Critiqué, voire insulté pour ses propos sur la guerre en Ukraine par tout ce que le pays compte de grandes consciences morales (et Dieu sait qu’il n’en manque pas…),
Nicolas Sarkozy n’en a pas moins dit,
dans son entretien accordé au Figaro Magazine, un certain nombre de vérités avec une liberté de ton qui tranche sur le conformisme ambiant.

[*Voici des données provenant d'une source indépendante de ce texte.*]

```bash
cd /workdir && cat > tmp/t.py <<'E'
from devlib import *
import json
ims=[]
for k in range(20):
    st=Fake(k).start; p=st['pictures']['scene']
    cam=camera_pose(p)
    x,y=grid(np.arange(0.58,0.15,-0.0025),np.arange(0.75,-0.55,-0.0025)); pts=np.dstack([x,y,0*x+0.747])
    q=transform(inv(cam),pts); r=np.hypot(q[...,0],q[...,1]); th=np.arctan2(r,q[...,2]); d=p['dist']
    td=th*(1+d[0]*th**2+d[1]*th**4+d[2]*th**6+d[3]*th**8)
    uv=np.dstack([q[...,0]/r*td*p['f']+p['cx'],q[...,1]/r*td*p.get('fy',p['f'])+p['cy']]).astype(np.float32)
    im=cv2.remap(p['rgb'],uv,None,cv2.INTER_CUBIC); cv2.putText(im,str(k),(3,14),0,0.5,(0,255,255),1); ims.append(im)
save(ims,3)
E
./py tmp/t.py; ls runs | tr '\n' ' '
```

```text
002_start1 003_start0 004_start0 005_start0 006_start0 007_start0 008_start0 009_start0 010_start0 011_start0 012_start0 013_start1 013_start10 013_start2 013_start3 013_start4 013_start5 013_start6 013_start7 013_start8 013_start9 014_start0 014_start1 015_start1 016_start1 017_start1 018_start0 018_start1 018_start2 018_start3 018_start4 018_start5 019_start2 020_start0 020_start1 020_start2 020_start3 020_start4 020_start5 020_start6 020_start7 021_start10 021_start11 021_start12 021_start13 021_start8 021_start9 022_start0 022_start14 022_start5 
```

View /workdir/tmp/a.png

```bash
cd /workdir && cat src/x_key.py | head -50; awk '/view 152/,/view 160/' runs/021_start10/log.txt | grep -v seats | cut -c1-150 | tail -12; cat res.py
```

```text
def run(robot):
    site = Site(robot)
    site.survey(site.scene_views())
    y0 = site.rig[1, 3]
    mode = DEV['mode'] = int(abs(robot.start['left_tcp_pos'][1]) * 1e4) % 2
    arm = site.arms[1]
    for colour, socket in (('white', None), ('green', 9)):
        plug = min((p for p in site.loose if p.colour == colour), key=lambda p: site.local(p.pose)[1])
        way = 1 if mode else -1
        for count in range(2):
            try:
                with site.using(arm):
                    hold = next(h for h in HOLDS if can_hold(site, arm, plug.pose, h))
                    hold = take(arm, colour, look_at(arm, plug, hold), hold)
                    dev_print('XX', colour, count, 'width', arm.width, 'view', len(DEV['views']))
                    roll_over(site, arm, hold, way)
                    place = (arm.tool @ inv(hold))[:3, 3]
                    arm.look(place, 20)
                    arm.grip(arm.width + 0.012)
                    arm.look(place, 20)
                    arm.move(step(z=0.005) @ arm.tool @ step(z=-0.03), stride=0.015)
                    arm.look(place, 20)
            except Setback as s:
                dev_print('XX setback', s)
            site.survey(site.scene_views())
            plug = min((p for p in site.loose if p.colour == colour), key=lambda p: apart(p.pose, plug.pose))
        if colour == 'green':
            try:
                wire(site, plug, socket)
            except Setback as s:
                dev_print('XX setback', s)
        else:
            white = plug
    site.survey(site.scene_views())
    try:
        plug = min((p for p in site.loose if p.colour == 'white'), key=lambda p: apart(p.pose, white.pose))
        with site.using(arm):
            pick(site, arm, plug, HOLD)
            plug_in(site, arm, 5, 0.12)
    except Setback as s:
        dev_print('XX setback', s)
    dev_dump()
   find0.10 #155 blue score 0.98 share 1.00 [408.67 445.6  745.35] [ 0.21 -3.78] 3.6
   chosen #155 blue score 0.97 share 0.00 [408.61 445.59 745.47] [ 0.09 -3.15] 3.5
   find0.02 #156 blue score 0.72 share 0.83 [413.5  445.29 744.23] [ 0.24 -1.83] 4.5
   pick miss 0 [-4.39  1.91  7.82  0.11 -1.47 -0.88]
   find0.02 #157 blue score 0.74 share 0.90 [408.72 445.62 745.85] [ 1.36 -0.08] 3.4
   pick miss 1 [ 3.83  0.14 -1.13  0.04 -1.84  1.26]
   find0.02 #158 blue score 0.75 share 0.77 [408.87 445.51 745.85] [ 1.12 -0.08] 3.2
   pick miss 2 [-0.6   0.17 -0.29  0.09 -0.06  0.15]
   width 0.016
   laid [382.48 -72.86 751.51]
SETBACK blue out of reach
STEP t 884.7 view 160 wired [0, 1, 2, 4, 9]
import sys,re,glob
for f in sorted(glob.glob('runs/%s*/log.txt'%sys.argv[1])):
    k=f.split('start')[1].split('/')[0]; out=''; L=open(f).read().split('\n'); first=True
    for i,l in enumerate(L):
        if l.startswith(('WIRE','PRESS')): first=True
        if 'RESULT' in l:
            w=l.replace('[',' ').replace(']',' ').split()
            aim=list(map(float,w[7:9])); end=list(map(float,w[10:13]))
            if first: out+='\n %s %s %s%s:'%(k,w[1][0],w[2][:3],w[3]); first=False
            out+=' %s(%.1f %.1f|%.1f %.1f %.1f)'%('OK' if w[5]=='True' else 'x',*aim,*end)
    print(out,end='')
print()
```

Pour commencer, il a bien sûr rappelé que l’agression russe violait le droit international mais que pour autant, si on voulait sortir d’un conflit qui s’annonce aussi interminable que meurtrier, il fallait comprendre trois choses.
D’abord que l’Ukraine est à l’évidence un pont entre la Russie et l’Europe occidentale. À l’est, les communautés russophones et russophiles sont nombreuses et plus on va vers l’ouest, plus on se rapproche de la Pologne et plus on est pro-américain. Tant par son histoire, sa géographie et sa diversité culturelle explosive, l’Ukraine n’a vocation à entrer ni dans l’Otan ni dans l’UE. Dire le contraire, c’est non seulement lui faire miroiter des fausses promesses, mais c’est prendre le risque, comme l’a démontré la guerre civile du Donbass, de la déchirer.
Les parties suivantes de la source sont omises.